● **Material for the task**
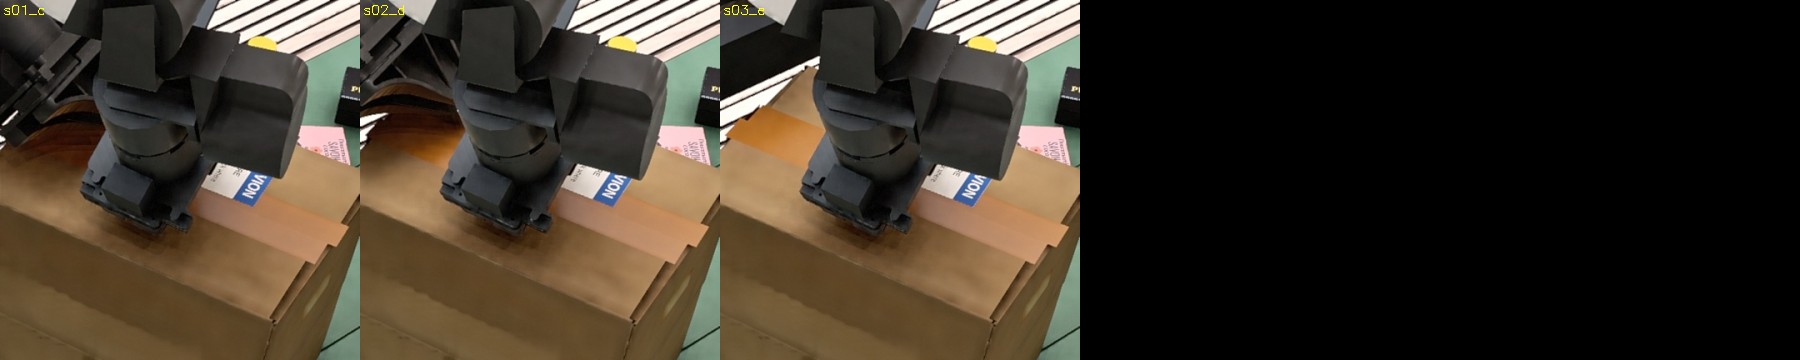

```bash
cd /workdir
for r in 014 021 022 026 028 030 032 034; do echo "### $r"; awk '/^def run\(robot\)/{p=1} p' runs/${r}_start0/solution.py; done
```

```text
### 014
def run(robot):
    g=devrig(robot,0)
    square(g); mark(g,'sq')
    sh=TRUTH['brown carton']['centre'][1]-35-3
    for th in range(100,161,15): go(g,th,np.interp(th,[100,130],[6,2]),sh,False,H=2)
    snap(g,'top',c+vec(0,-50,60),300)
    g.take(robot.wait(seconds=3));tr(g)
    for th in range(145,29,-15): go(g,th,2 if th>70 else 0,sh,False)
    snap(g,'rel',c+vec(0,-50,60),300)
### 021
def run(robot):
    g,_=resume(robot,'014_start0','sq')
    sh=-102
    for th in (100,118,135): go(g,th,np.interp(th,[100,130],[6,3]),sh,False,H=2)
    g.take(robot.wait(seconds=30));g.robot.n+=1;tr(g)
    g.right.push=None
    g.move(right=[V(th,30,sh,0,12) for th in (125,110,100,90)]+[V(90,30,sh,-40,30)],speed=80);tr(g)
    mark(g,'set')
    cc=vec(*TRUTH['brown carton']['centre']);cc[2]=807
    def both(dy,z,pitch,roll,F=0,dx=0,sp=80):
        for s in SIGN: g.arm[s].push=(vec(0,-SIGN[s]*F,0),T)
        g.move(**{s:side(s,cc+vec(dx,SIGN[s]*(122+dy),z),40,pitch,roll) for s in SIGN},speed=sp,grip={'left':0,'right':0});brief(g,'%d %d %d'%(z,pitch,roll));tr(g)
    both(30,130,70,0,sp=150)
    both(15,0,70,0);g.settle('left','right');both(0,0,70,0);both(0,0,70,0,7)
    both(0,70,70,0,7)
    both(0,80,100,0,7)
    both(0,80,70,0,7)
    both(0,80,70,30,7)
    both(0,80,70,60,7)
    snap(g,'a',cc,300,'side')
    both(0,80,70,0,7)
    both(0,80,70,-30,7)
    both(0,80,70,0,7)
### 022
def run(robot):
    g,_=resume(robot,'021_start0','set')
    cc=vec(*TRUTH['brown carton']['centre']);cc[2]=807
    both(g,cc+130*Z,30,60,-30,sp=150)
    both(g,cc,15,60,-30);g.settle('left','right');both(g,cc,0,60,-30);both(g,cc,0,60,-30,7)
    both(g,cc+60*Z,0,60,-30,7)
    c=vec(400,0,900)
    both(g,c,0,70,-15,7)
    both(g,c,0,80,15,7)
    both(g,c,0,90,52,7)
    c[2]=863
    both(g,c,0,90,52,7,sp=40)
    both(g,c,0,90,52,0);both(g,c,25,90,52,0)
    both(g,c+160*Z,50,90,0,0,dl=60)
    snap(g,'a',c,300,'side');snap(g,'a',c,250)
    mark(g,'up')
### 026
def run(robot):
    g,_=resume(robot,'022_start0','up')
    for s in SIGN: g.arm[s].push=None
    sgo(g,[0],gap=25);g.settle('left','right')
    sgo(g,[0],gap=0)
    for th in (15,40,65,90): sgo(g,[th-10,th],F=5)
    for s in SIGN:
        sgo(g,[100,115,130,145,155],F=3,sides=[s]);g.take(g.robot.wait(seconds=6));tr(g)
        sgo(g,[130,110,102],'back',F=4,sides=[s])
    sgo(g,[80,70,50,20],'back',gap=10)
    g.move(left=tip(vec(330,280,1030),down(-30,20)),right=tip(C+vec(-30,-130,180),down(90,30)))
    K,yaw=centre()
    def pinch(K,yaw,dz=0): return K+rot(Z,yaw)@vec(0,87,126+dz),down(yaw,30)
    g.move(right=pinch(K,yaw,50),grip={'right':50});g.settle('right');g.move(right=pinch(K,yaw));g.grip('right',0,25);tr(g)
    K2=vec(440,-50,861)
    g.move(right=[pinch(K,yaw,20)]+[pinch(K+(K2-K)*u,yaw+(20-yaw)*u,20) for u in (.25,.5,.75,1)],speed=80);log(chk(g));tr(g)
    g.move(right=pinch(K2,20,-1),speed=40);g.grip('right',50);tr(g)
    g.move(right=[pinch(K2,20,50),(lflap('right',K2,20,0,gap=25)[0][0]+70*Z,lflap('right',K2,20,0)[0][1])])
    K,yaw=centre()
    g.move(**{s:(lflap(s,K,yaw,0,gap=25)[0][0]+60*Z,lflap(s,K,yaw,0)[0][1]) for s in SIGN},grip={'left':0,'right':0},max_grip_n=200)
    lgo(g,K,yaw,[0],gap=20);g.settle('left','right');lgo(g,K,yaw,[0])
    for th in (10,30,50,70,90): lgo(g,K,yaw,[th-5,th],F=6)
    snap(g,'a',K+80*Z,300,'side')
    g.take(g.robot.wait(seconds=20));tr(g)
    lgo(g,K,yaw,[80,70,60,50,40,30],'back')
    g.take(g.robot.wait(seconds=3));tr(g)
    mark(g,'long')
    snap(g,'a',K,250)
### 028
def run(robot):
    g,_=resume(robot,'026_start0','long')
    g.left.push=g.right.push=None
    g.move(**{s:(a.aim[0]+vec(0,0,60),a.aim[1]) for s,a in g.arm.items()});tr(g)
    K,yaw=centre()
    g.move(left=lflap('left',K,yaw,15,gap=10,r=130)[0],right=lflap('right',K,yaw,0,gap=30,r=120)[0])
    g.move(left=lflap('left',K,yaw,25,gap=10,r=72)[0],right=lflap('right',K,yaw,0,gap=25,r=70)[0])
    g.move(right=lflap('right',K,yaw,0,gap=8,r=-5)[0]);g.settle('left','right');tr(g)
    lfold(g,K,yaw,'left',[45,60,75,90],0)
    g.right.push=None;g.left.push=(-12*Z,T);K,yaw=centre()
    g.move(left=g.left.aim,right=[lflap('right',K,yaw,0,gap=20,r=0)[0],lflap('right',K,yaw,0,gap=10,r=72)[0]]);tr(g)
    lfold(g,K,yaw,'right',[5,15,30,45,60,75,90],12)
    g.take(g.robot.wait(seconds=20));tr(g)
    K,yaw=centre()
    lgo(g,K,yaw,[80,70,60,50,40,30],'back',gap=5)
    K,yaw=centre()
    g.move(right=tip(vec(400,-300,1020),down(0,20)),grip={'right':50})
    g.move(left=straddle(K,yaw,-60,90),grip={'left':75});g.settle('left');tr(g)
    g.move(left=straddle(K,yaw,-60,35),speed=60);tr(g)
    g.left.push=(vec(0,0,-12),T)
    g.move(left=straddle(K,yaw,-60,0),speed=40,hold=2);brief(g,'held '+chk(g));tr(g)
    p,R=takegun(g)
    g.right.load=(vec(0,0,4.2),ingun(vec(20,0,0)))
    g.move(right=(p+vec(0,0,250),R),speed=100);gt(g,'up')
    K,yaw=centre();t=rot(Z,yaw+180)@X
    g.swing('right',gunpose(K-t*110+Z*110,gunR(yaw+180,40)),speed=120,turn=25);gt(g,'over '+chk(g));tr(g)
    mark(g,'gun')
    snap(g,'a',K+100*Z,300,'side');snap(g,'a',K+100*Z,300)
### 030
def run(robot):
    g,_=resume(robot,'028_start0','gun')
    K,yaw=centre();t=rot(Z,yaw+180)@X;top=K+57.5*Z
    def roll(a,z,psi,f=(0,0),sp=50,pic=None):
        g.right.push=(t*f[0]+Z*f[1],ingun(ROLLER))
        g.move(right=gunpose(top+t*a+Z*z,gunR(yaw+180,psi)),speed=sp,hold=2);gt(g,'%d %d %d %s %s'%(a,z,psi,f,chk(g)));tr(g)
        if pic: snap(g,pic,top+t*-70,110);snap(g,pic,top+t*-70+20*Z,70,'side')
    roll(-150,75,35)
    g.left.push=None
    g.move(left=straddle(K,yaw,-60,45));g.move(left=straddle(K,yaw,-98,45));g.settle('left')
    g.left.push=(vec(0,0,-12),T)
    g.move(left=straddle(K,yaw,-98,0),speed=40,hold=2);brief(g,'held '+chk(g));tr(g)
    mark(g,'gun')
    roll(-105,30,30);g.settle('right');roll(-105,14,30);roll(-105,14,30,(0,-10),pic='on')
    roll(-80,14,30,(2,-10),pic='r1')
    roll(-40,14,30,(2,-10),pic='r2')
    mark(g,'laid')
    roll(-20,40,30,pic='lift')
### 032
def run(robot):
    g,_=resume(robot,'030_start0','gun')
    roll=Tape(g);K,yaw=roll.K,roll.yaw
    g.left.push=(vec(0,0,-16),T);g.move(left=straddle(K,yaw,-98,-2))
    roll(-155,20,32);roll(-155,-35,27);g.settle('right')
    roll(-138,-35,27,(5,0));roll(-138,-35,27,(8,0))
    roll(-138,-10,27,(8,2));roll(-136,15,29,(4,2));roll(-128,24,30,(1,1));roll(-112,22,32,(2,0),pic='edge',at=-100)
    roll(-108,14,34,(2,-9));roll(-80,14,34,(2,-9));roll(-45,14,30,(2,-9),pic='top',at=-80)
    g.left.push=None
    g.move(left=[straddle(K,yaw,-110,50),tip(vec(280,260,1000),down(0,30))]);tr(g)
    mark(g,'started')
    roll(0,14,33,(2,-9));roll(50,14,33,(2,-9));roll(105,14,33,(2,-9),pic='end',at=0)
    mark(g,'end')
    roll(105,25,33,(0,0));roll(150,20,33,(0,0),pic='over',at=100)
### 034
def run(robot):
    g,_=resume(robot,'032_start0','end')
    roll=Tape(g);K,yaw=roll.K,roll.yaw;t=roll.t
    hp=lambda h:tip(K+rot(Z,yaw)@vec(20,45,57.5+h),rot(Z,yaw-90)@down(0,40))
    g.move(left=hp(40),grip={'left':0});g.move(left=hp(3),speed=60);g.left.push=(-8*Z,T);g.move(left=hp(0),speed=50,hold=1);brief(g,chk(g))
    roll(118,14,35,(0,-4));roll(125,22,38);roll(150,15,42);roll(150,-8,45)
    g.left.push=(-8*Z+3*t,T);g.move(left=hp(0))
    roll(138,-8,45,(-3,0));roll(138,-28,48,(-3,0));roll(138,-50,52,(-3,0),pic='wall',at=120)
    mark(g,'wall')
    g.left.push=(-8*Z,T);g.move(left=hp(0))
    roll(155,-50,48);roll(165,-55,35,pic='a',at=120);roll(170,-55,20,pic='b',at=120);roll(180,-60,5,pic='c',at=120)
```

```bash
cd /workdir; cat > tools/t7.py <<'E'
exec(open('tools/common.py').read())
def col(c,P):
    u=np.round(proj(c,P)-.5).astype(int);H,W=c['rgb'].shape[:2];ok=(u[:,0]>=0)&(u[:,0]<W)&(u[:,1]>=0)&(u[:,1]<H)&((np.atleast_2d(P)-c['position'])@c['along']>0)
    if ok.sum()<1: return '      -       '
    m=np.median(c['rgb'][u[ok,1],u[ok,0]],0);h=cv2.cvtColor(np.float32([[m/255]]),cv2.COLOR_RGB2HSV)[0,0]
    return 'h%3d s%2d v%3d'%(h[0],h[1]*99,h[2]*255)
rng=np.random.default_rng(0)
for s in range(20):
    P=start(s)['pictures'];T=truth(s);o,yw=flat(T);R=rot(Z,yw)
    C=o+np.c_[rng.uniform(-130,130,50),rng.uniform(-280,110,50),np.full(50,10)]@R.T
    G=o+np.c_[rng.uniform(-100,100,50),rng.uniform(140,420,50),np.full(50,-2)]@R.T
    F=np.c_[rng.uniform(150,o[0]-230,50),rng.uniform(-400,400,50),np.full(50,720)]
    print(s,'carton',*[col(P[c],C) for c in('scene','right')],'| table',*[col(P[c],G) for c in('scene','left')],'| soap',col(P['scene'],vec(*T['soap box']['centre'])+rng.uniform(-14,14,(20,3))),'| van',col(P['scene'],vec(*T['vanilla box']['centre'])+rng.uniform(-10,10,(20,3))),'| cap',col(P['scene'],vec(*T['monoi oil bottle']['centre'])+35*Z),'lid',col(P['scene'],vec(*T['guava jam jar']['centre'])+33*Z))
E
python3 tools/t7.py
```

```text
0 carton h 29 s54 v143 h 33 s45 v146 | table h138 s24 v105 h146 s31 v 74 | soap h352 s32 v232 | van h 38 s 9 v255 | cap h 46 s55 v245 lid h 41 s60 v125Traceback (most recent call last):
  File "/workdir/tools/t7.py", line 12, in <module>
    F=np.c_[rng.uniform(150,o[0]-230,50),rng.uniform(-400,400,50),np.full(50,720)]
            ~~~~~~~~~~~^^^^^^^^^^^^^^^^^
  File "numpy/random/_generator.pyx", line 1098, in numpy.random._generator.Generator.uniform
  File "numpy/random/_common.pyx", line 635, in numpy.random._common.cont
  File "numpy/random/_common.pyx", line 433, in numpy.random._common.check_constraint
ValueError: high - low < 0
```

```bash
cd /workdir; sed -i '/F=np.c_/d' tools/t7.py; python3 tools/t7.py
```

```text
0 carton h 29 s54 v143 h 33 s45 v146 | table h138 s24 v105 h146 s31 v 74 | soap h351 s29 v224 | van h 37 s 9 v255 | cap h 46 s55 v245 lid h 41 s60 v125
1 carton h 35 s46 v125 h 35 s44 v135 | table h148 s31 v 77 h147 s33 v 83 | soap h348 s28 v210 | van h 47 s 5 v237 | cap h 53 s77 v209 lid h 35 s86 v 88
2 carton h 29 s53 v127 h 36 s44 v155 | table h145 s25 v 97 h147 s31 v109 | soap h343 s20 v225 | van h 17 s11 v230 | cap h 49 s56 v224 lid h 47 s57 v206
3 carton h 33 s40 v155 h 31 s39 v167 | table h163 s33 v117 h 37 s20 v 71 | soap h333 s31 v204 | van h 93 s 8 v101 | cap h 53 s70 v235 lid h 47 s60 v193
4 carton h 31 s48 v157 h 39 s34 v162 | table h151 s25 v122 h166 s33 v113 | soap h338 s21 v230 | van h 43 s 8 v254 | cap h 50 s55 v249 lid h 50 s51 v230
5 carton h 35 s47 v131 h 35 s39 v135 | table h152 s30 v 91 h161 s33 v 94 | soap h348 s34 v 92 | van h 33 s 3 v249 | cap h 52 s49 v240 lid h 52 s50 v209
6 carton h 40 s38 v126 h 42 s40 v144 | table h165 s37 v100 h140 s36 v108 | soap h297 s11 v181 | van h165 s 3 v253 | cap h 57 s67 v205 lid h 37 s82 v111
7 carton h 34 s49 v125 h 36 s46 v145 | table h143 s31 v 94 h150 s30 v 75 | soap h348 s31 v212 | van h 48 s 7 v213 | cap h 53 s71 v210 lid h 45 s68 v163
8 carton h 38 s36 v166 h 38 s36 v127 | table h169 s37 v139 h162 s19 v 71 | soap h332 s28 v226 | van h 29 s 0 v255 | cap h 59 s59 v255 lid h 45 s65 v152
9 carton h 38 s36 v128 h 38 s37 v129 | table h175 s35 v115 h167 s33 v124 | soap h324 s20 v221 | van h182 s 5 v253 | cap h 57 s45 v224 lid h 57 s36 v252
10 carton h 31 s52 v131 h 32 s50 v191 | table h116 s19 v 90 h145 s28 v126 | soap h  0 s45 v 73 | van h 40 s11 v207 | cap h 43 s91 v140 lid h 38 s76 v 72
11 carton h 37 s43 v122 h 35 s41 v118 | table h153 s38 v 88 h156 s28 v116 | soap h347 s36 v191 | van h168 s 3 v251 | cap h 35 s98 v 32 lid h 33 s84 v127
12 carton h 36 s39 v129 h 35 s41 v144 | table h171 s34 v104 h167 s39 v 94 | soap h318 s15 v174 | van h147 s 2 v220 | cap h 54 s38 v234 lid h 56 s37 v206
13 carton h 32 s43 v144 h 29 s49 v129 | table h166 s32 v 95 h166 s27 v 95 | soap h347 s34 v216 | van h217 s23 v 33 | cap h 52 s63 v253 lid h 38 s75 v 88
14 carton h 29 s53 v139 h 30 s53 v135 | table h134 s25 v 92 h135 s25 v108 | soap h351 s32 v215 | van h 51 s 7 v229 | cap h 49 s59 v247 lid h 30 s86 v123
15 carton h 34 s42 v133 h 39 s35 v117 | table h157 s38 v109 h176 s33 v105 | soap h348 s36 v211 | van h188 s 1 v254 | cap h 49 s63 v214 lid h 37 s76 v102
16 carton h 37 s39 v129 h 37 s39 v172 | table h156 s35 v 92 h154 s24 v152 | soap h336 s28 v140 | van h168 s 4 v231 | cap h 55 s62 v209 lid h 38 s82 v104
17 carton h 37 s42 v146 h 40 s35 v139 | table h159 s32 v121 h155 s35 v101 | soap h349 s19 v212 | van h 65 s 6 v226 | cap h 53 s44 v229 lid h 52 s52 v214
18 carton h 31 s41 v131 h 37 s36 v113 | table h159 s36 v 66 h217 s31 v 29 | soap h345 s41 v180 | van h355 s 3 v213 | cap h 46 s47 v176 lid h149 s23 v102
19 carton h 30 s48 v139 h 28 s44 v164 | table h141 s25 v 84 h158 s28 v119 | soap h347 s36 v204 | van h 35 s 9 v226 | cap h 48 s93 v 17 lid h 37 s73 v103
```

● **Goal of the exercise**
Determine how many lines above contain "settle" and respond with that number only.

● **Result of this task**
10